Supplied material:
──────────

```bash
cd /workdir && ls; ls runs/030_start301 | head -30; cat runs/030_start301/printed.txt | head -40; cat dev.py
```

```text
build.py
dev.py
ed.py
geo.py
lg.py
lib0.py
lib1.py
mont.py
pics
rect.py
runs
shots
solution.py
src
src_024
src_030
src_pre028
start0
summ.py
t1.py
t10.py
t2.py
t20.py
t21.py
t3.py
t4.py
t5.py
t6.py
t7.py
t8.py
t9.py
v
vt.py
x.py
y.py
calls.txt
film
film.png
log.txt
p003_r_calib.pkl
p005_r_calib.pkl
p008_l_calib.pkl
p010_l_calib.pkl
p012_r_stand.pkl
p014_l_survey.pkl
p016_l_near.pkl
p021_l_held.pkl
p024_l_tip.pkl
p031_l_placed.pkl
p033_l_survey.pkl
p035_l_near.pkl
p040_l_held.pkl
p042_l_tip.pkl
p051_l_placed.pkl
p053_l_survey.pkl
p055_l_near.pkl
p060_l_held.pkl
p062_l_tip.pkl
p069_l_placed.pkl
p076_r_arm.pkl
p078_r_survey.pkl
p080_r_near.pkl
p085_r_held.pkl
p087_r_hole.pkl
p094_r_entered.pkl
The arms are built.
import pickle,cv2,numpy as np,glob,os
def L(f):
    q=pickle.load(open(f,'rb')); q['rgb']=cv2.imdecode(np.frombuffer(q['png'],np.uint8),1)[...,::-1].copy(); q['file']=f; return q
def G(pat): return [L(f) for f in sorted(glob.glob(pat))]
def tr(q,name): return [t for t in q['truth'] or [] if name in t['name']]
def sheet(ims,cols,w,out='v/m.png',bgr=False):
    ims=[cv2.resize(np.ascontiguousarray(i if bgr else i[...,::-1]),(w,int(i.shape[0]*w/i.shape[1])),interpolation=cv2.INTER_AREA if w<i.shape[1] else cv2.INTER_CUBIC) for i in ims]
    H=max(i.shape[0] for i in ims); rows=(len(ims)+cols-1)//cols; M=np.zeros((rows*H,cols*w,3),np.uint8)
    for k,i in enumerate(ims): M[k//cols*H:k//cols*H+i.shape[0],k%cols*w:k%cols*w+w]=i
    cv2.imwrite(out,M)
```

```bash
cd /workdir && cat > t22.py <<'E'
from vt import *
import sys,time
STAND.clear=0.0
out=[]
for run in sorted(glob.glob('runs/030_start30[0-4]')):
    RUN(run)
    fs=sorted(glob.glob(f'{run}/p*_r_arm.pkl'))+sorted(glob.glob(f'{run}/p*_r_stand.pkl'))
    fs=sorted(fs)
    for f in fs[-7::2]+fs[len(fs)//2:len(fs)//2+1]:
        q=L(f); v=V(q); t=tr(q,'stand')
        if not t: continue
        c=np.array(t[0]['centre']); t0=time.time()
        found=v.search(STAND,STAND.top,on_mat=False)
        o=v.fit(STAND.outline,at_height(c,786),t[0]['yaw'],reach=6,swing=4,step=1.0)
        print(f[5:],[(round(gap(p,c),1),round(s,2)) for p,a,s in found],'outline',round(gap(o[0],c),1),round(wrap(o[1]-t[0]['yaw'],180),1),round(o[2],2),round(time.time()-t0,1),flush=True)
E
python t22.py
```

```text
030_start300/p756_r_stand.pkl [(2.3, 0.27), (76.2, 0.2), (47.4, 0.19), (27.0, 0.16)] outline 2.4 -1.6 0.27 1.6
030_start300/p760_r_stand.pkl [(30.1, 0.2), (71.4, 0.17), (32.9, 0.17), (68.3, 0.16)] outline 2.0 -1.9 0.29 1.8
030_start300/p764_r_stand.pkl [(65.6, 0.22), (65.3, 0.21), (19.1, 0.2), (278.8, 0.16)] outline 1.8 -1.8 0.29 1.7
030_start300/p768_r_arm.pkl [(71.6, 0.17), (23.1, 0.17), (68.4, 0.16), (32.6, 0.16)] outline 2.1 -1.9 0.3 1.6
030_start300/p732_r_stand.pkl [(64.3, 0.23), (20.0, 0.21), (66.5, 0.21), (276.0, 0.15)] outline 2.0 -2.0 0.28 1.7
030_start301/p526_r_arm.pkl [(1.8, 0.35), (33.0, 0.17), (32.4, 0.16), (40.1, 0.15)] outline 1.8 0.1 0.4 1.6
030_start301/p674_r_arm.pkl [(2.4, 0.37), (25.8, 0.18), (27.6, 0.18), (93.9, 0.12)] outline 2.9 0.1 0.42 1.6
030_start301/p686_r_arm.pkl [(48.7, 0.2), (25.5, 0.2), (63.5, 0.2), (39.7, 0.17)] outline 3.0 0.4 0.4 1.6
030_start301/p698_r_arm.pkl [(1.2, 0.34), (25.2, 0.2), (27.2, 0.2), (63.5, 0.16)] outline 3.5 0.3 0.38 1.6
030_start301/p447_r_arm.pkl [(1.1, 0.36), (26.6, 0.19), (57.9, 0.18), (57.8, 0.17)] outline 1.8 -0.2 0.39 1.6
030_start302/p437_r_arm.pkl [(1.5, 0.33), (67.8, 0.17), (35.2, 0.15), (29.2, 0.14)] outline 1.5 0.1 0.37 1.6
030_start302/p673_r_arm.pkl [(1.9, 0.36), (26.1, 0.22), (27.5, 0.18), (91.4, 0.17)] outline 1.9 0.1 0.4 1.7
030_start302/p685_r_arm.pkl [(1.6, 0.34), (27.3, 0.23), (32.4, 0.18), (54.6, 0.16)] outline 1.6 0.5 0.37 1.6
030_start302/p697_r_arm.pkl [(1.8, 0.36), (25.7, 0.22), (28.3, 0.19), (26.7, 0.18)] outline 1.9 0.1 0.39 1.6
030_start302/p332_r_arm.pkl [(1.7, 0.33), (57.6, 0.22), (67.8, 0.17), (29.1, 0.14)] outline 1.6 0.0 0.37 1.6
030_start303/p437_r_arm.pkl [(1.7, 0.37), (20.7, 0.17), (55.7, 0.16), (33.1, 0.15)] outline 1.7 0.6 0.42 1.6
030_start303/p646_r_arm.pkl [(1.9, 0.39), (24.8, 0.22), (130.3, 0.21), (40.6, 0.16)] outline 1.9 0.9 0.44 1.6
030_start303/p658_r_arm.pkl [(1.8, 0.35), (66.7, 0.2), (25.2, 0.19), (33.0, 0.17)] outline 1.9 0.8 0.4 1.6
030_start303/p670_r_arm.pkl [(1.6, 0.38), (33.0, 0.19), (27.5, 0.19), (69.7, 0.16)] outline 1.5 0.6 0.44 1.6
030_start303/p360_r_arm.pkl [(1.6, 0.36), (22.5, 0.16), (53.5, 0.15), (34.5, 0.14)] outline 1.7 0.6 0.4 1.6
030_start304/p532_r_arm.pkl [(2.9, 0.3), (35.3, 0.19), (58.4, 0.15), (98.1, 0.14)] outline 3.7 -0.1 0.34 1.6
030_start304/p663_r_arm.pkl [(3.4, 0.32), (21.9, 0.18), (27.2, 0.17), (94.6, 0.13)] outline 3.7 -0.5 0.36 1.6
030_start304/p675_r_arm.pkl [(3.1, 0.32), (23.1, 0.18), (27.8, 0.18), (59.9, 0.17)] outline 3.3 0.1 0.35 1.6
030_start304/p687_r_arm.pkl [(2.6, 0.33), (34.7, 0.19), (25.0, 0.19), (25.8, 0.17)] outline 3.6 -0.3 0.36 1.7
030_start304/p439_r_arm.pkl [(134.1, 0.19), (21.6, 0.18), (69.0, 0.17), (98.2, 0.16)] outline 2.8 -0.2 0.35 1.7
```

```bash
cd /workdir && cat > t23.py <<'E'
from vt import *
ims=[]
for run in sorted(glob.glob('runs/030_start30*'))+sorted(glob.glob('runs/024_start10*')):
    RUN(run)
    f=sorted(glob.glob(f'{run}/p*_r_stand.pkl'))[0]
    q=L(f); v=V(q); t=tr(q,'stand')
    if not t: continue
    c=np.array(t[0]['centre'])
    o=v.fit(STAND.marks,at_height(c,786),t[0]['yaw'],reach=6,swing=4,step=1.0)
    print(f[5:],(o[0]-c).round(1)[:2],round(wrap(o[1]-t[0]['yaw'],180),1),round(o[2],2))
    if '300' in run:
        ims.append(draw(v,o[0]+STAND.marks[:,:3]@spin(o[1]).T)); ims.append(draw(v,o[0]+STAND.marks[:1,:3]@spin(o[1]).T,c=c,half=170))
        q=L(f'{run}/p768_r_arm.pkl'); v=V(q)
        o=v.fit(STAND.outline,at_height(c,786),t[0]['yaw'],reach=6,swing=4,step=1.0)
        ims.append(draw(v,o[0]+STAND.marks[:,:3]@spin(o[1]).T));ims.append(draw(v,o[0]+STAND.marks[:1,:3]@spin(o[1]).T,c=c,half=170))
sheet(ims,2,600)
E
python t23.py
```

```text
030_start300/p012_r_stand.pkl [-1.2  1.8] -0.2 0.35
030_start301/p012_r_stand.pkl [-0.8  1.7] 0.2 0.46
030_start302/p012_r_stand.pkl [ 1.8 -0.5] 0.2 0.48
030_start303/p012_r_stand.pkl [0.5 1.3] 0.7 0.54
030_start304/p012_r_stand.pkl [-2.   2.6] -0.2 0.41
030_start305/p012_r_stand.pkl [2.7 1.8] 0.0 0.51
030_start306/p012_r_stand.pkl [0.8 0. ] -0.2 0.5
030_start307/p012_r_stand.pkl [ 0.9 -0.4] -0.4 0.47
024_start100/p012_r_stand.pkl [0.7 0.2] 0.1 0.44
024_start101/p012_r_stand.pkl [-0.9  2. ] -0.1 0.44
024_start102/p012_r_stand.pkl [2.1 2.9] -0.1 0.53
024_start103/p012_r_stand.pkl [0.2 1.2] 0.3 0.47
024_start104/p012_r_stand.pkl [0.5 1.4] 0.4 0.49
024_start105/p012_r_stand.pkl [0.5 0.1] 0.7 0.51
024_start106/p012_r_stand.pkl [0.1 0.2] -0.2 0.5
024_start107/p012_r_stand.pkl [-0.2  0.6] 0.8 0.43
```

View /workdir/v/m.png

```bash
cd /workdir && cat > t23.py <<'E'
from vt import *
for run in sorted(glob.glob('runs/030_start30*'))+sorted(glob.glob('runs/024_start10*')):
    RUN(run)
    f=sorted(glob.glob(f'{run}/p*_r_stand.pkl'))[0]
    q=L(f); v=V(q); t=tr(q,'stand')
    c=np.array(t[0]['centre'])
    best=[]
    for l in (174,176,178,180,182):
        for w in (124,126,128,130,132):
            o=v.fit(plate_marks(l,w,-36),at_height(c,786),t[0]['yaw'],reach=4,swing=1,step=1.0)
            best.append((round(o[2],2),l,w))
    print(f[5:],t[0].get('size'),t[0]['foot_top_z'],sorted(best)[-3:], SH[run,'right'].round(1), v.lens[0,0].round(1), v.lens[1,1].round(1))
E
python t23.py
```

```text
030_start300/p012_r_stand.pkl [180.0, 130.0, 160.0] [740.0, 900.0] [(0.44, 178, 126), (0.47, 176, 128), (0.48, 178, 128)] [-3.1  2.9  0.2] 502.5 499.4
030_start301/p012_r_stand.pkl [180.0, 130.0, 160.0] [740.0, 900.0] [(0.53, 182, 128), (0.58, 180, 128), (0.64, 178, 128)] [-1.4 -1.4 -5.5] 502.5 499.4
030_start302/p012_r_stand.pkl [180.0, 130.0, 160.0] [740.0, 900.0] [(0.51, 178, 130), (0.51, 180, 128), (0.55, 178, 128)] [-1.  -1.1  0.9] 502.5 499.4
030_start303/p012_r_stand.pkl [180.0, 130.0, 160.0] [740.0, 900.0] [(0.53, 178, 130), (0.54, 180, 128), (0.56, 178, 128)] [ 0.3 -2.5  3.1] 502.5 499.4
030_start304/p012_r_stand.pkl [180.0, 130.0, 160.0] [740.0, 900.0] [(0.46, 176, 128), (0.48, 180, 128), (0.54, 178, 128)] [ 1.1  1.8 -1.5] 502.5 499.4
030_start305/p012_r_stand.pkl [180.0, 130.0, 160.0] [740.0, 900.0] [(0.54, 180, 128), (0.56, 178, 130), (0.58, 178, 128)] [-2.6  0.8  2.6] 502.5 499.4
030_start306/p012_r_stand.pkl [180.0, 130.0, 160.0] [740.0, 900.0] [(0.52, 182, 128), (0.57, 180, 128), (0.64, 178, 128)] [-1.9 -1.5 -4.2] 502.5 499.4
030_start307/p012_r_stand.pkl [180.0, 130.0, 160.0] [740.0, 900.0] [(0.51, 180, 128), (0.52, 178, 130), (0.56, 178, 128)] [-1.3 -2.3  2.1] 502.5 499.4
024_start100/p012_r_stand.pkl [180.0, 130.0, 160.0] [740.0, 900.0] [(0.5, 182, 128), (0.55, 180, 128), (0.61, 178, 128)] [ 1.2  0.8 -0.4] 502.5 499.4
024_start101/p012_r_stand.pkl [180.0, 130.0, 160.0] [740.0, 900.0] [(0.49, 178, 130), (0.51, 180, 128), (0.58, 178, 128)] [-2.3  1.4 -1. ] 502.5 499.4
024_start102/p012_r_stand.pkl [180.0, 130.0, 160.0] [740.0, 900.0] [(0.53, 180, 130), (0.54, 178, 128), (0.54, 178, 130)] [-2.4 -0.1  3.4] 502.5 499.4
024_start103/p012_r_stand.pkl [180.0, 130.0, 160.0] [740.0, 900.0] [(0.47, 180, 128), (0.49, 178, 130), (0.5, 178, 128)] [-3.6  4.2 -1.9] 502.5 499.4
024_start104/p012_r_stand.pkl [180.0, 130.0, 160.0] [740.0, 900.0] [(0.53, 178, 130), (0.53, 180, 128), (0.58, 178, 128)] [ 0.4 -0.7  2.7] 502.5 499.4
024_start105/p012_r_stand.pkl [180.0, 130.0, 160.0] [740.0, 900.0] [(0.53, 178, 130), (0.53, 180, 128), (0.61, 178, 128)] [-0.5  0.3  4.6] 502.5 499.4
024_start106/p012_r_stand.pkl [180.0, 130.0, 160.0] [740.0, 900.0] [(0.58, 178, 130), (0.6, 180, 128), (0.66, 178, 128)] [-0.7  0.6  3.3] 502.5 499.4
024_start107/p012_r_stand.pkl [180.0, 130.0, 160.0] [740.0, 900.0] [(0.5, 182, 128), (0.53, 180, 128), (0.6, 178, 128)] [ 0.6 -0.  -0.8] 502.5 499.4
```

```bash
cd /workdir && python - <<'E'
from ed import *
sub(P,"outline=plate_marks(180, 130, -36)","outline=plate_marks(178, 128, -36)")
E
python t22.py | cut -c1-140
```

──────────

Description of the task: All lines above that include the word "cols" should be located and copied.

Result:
def sheet(ims,cols,w,out='v/m.png',bgr=False):
    H=max(i.shape[0] for i in ims); rows=(len(ims)+cols-1)//cols; M=np.zeros((rows*H,cols*w,3),np.uint8)
    for k,i in enumerate(ims): M[k//cols*H:k//cols*H+i.shape[0],k%cols*w:k%cols*w+w]=i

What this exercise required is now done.